As to where a particular focus is located, this will depend on the particular planet being referenced. For example, in the case of the Earth, with eccentricity e = 0.016 (approx.) the other focus would definitely be interior to Mercury's orbit. However, Pluto's - with e = 0.248, would not. The distance of "displacement" from the ellipse center is always given by D = e x a, where e is the eccentricity and a the semi-major axis (mean distance to the Sun, for example).

In the case of Earth, this means: D = (0.016) x 1 A.U. = 0.016 A.U. (remember 1 A.U. = astronomical unit = 1.5 x 10^11 m, the mean Earth -sun distance), which is definitely inside Mercury's orbit. (Mercury's mean distance from the sun or semi-major axis = 0.39 A.U. )
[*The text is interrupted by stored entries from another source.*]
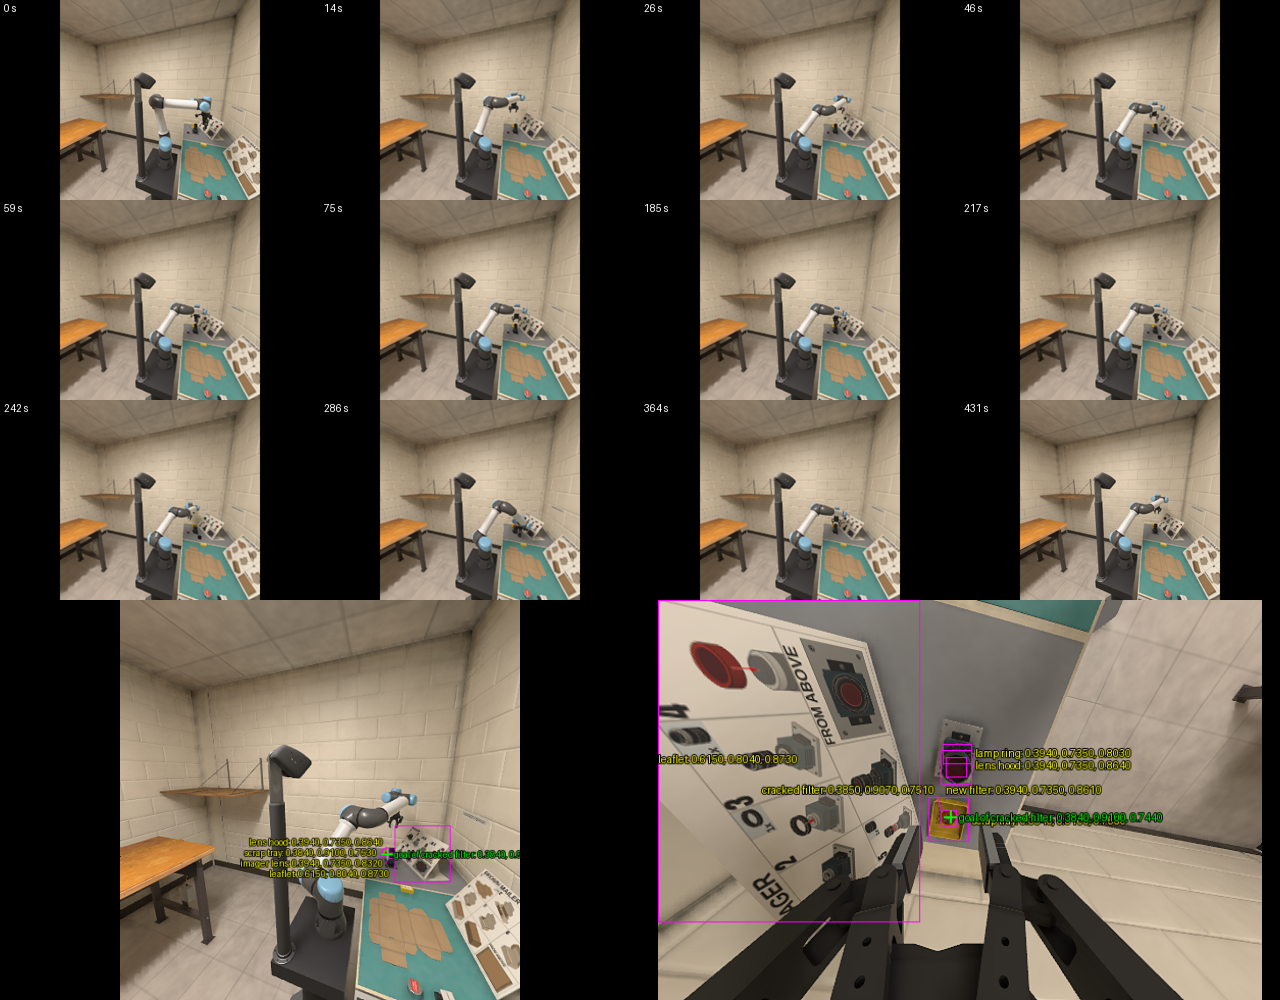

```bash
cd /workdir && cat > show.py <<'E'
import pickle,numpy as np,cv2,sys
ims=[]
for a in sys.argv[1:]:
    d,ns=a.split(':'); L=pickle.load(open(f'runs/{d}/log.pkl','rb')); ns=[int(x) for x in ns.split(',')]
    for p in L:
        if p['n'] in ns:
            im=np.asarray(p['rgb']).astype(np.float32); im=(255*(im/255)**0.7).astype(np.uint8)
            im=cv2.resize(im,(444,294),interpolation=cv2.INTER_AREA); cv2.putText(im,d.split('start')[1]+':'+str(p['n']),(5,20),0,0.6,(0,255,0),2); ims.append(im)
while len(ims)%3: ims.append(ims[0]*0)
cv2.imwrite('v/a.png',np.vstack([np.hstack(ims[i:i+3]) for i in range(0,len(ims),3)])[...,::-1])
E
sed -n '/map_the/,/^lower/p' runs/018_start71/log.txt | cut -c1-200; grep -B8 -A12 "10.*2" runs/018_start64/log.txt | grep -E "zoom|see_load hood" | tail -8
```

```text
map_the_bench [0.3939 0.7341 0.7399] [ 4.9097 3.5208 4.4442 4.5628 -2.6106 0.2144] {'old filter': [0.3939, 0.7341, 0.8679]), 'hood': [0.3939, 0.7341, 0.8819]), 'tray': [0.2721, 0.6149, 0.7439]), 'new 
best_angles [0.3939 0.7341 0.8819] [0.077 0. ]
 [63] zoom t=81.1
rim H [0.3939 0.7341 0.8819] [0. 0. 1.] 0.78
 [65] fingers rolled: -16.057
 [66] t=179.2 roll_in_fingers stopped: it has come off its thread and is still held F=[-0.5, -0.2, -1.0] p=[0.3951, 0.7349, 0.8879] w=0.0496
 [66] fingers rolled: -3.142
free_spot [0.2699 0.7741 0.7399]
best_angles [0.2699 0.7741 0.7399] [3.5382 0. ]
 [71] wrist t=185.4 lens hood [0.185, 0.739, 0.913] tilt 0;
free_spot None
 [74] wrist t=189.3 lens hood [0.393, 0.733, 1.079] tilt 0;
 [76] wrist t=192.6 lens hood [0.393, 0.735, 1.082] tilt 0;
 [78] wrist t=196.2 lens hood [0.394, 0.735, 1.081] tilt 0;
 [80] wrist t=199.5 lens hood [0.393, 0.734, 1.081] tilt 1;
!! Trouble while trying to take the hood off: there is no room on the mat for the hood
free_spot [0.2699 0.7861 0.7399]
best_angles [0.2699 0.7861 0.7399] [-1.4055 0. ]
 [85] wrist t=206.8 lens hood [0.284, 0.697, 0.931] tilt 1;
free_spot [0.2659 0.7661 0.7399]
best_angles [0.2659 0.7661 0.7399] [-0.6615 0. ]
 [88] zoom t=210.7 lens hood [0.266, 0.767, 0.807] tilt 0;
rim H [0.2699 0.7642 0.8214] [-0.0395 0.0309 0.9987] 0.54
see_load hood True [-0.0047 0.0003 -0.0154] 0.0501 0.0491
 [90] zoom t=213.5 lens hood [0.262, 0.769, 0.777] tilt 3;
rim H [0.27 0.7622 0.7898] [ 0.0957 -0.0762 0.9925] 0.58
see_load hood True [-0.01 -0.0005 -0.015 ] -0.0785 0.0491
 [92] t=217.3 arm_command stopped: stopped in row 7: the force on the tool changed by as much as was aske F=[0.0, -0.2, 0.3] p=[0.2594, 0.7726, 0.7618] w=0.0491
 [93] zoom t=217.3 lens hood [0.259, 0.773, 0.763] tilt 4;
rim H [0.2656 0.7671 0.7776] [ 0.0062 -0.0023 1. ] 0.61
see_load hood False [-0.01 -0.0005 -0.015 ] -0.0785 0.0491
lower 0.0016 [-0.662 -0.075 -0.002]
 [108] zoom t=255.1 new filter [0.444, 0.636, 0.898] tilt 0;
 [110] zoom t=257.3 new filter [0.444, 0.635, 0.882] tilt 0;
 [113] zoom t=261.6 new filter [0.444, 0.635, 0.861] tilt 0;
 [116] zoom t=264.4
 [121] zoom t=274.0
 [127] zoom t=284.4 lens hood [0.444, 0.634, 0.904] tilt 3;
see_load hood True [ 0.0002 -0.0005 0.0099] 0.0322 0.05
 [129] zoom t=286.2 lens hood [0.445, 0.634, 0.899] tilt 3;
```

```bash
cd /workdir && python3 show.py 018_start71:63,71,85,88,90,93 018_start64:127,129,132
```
Meanwhile, in the case of Pluto, at a mean distance of 39.5 astronomical units from the Sun:

D = e x a = (0.248) x (39.5 A.U.) = 9. 79 A.U. which is definitely FAR outside Mercury's orbit.

A very useful law here is Kepler's Harmonic law, which basically states that the semi-major axis of a planet cubed, is proportional to the period, squared. In more detail,the squares of the periods of revolution of two planets (being compared) equal the cubes of their semi-major axes, viz.

(P1/ P2)^2 = (a1/ a2)^3

Usually - to make things simpler- we adopt Earth values for P2 and a2, and convert the other planet's (that we wish to find) for P1 and a1.

In the case of the (other) planet's distance, we therefore want to solve for a1.

Here's how it works in practice.

We take P2 = 1 year (the period for Earth to make one revolution).

We take a2 = 1 AU or astronomical unit ( = 93 million miles)

then the equation simplifies to, with k a constant of proportionality that
can be set equal to 1:

(P1/ 1 yr)^2 = k(a1/ 1 AU)^3

or, solving for a1 (and remembering the units used)

a1 = {[P1]^2}^1/3

Note that the whole quantity on the right side is raised to the one-third (1/3) power, or the cube root.

For the case of Mars, say P1 = 687 days, then convert to years- given one Earth year is 365 days: P1 = (687/ 365) = 1.88 years.

Then, solving for a1:

a1 = {[1.88]^2}^1/3 = {3.53}^1/3 = 1.52

I left out units, but we understand that a1 is in AU so

a1 = 1.52 AU

This can now be converted into miles:

a1 (miles) = 1.52 x (93,000,000) = 141 million miles.

Any other planet's distance can also be found, once you know what its period (P1) is.

Note that there is a more exact form of the law worked out by Newton that gives:

P^2 = 4(π)^2 a^3/[G(M + m_p)].

where P is the planet's period, a the distance (we want to solve for) and G the gravitational constant, M the mass of the Sun, and m_p the planet's mass.


1(a) Based on the diagram provided (lower graphic), explain how it is that S remains stationary to an observer B but would not appear stationary to an observer on the Sun.

b)What is the time for S to make two orbits of the Earth? Justify your answer.

c)To an observer on S, would the Earth show phases, as the Moon does to observers on Earth? Illustrate your answer with a diagram.

d)Imagine the distance between S and the Earth’s center is increased. What effect, if any, would this have on the period?

e)Assuming the specific increased distance D = 2 R (where R = d + r is the original distance, and r is the Earth’s radius) what is the effect on the force of gravitational attraction exerted by Earth on S? Comment on the statement: “S has mass, but no weight”.

2. a) Given that Jupiter's value for a = 5.2 AU, determine the length of its year.

b) Given that Jupiter's eccentricity e = 0.048 find the displacement distance D from its orbital ellipse center.